Suitcases and Other Miscellaneous Demons

We arrive in Los Angeles with high hopes and a lot of luggage.  And inevitably as the trip progresses we seem to accumulate a vast variety of items in direct proportion to our impending departure; this increase of good goods is always in the back of our minds, which isn’t so good. Five weeks in the States twice a year to catch up with family is just a seductive taste of life back home for me that disappears far too quickly from our real lives.  One minute we’re there with seemingly endless days ahead of us and suddenly we’re out of time and in 26 rather miserable hours later we’ll return to our sweet, charmingly ramshackle wee farm cottage in the middle of the South Island of New Zealand.  It seems like it was only yesterday when we got to my sister’s house in Manhattan Beach and knocked on the front door at 7:30 in the morning, with sleepless eyes and haggard bodies that had been jostled and vibrated and screeched and roared and rumbled nonstop for 16 or so hours. But who’s counting?

And now that we’re getting emotionally prepared to go home to our actual residence, we’re attempting to deal with the endless array of high tech toys and clothes and soaps and hats and knicky-knacky thingies we picked up along the way that now must be smashed into obedience inside our four bags that look smaller somehow than the bags we arrived with. My husband purchased a laptop here and a tablet for his sister who is nice enough to wake up at 4 a.m. to drive us the last few kilometers of our journey so we can leave our car at her house. What a gal.  But now every little speck of suitcase real estate seems to be taken up with stuff.

“But really,” I mutter to myself as I cringe at the task ahead. All this to-ing and fro-ing is worth all the trouble as I tape all of my face cream and hair care containers shut.  This particular morning of our second to last day I recall my mate’s typical admonition. “Don’t bring too much, this trip. You don’t really need three bags, do you?” My reply is always the same boring information, but important just the same. “Yes, John I do. And as you very well know or should know we are each allocated two checked bags whether or not you can fit all your minimal gear into a large ski bag. And as you are also aware at the end of the trip you will be putting some of your purchases into my third case, which is actually your second case rather than spend our life savings on shipping our surplus home,” I retort with an air of authority and smug satisfaction knowing that at the very least we’ll buy a few pair of jeans for our youngest son and whatever suits my fancy in retail paradise. Most of my relatives are in and around LA so I’m immersed in get-togethers with my two sons and their sons, two baby boys now along with a 19-year old grandson and my two doting sisters and their collective brood. So all up the minor sacrifices we make shooting over here in gigantic airplanes lugging our array of suitcases, backpacks and carry-ons pales in comparison to the time we spend with family.

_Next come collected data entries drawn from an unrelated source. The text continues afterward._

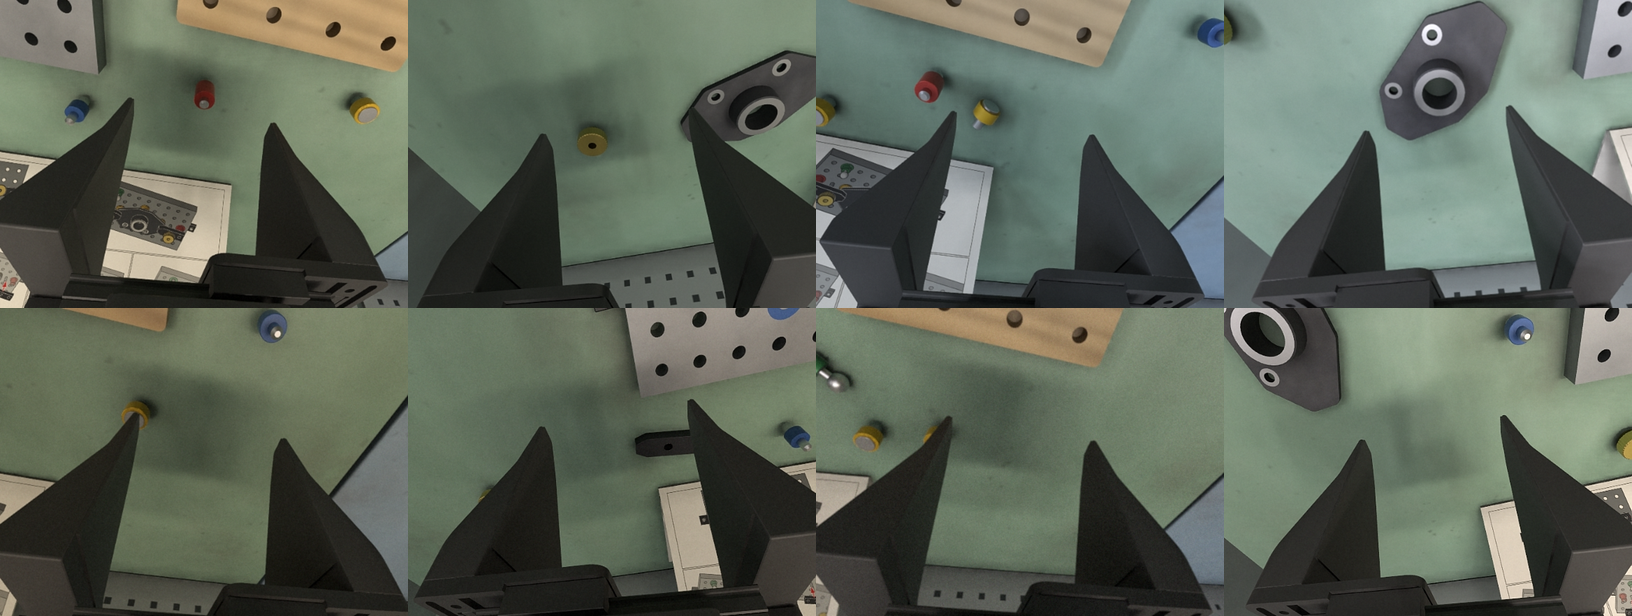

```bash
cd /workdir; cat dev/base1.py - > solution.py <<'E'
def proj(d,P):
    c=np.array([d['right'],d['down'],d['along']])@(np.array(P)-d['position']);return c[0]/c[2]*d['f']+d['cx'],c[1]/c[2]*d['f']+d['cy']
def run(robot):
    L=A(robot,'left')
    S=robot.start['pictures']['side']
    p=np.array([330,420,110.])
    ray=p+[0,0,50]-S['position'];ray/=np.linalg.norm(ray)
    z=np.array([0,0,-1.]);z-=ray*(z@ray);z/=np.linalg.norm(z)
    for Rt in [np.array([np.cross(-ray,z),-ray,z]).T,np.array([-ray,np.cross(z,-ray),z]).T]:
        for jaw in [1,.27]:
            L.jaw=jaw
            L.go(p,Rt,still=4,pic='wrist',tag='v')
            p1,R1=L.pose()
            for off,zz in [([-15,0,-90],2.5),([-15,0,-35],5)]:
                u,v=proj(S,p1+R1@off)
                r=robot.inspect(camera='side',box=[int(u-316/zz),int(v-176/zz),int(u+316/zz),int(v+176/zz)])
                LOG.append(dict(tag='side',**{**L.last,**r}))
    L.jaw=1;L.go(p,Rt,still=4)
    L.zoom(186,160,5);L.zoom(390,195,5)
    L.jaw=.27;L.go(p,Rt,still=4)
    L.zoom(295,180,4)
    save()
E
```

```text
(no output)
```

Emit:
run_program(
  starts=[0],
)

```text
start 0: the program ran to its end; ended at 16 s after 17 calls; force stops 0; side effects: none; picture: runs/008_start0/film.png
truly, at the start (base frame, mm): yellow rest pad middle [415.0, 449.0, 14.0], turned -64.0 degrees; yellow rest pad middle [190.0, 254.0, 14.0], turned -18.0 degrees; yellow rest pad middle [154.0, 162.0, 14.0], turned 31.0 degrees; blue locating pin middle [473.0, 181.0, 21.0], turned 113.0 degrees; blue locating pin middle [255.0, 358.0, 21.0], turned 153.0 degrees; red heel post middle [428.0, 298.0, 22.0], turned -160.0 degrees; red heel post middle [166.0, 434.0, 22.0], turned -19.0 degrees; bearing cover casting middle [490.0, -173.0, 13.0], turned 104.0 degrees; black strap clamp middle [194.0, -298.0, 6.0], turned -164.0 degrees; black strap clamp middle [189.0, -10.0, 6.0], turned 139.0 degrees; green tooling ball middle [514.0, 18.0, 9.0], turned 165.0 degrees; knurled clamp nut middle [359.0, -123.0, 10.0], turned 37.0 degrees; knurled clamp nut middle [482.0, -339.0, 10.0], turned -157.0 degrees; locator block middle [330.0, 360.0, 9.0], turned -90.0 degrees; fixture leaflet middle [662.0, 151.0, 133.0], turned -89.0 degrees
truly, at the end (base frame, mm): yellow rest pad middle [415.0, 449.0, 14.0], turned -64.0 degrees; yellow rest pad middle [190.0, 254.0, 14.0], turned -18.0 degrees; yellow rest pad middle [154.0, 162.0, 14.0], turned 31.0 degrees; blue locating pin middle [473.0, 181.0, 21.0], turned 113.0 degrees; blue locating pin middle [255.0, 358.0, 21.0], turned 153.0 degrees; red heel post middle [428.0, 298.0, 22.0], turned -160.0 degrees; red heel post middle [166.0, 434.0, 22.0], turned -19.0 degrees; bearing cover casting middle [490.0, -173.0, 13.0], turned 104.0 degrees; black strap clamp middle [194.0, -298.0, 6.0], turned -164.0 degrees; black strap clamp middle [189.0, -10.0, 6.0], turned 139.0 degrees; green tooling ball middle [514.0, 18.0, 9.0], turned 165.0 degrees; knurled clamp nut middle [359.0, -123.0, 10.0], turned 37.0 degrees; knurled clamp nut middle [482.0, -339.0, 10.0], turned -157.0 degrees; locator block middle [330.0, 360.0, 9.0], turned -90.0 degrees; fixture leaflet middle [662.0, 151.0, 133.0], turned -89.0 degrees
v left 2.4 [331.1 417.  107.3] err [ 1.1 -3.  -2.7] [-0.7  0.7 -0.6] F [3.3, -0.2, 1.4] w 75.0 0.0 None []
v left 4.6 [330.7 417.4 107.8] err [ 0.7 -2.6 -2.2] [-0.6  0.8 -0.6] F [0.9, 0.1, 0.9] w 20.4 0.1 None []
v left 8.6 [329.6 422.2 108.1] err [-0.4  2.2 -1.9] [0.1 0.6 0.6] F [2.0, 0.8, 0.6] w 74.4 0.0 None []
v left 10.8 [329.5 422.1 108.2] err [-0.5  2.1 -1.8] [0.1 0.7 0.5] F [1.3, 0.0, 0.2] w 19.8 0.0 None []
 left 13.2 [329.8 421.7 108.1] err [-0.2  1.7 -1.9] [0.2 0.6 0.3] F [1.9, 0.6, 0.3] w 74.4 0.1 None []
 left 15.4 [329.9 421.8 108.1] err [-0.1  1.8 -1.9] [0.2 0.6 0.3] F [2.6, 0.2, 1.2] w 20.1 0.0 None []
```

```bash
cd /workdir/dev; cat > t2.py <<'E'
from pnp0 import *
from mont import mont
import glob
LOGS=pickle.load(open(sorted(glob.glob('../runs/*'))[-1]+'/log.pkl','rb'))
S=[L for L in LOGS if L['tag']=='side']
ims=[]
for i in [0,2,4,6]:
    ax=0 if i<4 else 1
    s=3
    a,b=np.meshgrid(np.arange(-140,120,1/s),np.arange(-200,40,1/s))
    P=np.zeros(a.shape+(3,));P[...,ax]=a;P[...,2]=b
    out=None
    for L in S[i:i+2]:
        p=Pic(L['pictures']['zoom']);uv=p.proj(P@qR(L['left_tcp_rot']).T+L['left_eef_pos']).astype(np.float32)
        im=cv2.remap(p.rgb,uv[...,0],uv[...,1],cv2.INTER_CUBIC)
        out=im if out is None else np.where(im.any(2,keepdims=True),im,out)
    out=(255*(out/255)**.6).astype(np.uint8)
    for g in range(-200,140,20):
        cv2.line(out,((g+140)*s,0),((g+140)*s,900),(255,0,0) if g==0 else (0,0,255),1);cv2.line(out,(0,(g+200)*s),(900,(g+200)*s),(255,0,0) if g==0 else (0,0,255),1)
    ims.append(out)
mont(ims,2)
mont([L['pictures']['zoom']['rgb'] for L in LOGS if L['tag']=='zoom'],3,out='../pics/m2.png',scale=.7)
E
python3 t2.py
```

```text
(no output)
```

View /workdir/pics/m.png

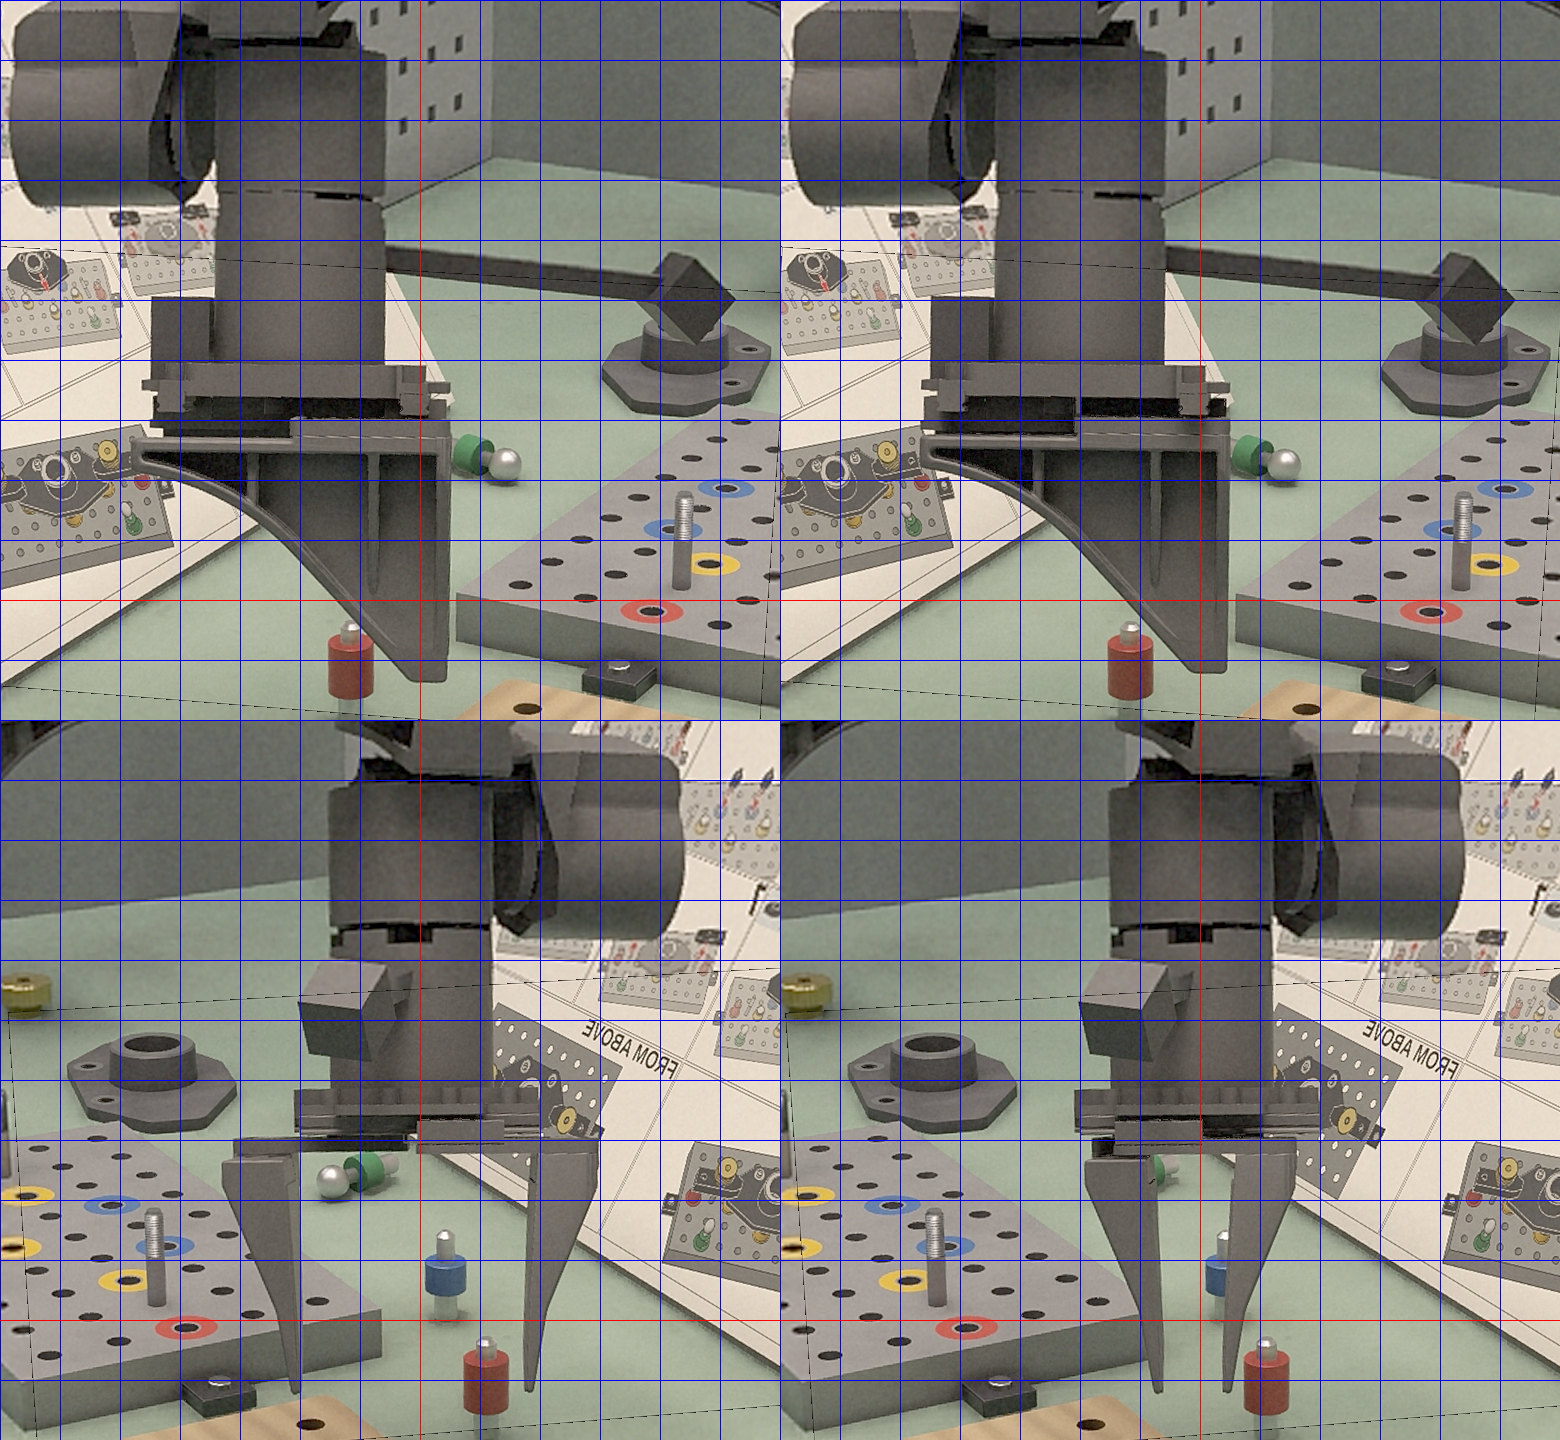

That said, I’ll probably never master the art of packing. I know our suitcases look quite ordinary but they make me take the dumbest things I either never wear or never use. It’s really all their fault. They trip me up on every trip even though I’m definitely improving in my ruthless paring down attempts. Somehow I just feel most comfortable taking more than I’ll ever need and still there’s always something I didn’t take that I should have stowed in the bags. However, on this trip I never wore the four sunhats or the three baseball caps or the few extra belts or the flats or half the outfits I brought with matching handbags that I also ignored.

Go figure. At least I somehow survive the endless turbulence over the ocean and especially over the equator. So what if the room spins and hums for a couple of days after I land? It’s all worth it. My family means everything to me. But maybe I can take a few less things next time…but it’ll be winter and I’ll need more layers. Get the picture?

PS We haven’t been back to the States since this was written a few years ago, but we’re definitely planning a trip soon. We have so much catching up to do, in two states now, with a new baby boy to meet, my first great grandson and my other young grandsons to get to know again. We’ll be staying at many different houses and I hope that we can squeeze all these visits into 5 weeks. The photos show what we came home to and no matter how desperately sad I feel to leave them all, New Zealand is our home.